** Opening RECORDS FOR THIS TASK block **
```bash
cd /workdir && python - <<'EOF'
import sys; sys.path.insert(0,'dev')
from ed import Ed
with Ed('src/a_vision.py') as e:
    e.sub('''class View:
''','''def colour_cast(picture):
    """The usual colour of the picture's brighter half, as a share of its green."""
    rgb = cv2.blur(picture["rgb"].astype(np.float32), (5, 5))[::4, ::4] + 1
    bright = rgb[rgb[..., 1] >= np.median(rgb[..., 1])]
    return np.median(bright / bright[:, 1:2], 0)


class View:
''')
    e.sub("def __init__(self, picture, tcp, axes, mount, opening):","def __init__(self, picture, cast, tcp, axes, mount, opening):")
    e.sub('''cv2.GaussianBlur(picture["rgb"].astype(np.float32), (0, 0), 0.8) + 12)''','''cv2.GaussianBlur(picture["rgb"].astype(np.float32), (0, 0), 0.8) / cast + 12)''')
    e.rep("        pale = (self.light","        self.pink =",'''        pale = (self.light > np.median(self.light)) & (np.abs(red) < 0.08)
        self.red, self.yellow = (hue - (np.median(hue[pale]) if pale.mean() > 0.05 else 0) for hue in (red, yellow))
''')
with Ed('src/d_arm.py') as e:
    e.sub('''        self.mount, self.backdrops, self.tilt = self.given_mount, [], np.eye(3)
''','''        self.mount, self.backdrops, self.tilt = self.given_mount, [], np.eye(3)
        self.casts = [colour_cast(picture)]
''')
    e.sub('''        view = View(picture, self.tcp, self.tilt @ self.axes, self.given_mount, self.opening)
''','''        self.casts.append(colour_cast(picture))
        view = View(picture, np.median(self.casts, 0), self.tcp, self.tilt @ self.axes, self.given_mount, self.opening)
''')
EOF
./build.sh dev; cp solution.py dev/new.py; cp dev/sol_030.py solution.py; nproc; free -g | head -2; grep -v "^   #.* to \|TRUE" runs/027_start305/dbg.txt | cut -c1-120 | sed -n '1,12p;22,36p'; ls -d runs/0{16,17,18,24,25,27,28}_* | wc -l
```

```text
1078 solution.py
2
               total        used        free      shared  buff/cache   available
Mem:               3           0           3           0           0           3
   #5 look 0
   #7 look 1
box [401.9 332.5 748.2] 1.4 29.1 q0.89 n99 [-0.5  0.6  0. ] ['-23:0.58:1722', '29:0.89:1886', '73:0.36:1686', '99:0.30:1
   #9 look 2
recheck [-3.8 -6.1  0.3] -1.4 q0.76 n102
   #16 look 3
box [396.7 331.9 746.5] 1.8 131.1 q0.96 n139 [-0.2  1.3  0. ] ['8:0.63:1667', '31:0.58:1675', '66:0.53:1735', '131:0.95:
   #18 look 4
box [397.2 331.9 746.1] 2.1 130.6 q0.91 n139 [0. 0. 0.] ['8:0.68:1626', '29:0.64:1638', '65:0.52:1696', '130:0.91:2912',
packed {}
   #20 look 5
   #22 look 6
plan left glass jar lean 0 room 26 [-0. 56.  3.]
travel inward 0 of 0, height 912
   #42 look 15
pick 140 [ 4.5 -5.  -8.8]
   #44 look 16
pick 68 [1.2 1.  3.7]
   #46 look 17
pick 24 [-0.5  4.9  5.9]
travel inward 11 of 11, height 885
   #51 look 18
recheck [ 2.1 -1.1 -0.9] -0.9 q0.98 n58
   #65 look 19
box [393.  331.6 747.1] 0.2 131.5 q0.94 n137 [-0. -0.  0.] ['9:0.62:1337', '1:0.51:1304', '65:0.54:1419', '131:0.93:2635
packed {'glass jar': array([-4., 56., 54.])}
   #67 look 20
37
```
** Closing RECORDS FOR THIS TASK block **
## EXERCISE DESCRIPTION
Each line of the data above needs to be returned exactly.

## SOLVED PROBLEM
```bash
cd /workdir && python - <<'EOF'
import sys; sys.path.insert(0,'dev')
from ed import Ed
with Ed('src/a_vision.py') as e:
    e.sub('''class View:
''','''def colour_cast(picture):
    """The usual colour of the picture's brighter half, as a share of its green."""
    rgb = cv2.blur(picture["rgb"].astype(np.float32), (5, 5))[::4, ::4] + 1
    bright = rgb[rgb[..., 1] >= np.median(rgb[..., 1])]
    return np.median(bright / bright[:, 1:2], 0)


class View:
''')
    e.sub("def __init__(self, picture, tcp, axes, mount, opening):","def __init__(self, picture, cast, tcp, axes, mount, opening):")
    e.sub('''cv2.GaussianBlur(picture["rgb"].astype(np.float32), (0, 0), 0.8) + 12)''','''cv2.GaussianBlur(picture["rgb"].astype(np.float32), (0, 0), 0.8) / cast + 12)''')
    e.rep("        pale = (self.light","        self.pink =",'''        pale = (self.light > np.median(self.light)) & (np.abs(red) < 0.08)
        self.red, self.yellow = (hue - (np.median(hue[pale]) if pale.mean() > 0.05 else 0) for hue in (red, yellow))
''')
with Ed('src/d_arm.py') as e:
    e.sub('''        self.mount, self.backdrops, self.tilt = self.given_mount, [], np.eye(3)
''','''        self.mount, self.backdrops, self.tilt = self.given_mount, [], np.eye(3)
        self.casts = [colour_cast(picture)]
''')
    e.sub('''        view = View(picture, self.tcp, self.tilt @ self.axes, self.given_mount, self.opening)
''','''        self.casts.append(colour_cast(picture))
        view = View(picture, np.median(self.casts, 0), self.tcp, self.tilt @ self.axes, self.given_mount, self.opening)
''')
EOF
./build.sh dev; cp solution.py dev/new.py; cp dev/sol_030.py solution.py; nproc; free -g | head -2; grep -v "^   #.* to \|TRUE" runs/027_start305/dbg.txt | cut -c1-120 | sed -n '1,12p;22,36p'; ls -d runs/0{16,17,18,24,25,27,28}_* | wc -l
```

```text
1078 solution.py
2
               total        used        free      shared  buff/cache   available
Mem:               3           0           3           0           0           3
   #5 look 0
   #7 look 1
box [401.9 332.5 748.2] 1.4 29.1 q0.89 n99 [-0.5  0.6  0. ] ['-23:0.58:1722', '29:0.89:1886', '73:0.36:1686', '99:0.30:1
   #9 look 2
recheck [-3.8 -6.1  0.3] -1.4 q0.76 n102
   #16 look 3
box [396.7 331.9 746.5] 1.8 131.1 q0.96 n139 [-0.2  1.3  0. ] ['8:0.63:1667', '31:0.58:1675', '66:0.53:1735', '131:0.95:
   #18 look 4
box [397.2 331.9 746.1] 2.1 130.6 q0.91 n139 [0. 0. 0.] ['8:0.68:1626', '29:0.64:1638', '65:0.52:1696', '130:0.91:2912',
packed {}
   #20 look 5
   #22 look 6
plan left glass jar lean 0 room 26 [-0. 56.  3.]
travel inward 0 of 0, height 912
   #42 look 15
pick 140 [ 4.5 -5.  -8.8]
   #44 look 16
pick 68 [1.2 1.  3.7]
   #46 look 17
pick 24 [-0.5  4.9  5.9]
travel inward 11 of 11, height 885
   #51 look 18
recheck [ 2.1 -1.1 -0.9] -0.9 q0.98 n58
   #65 look 19
box [393.  331.6 747.1] 0.2 131.5 q0.94 n137 [-0. -0.  0.] ['9:0.62:1337', '1:0.51:1304', '65:0.54:1419', '131:0.93:2635
packed {'glass jar': array([-4., 56., 54.])}
   #67 look 20
37
```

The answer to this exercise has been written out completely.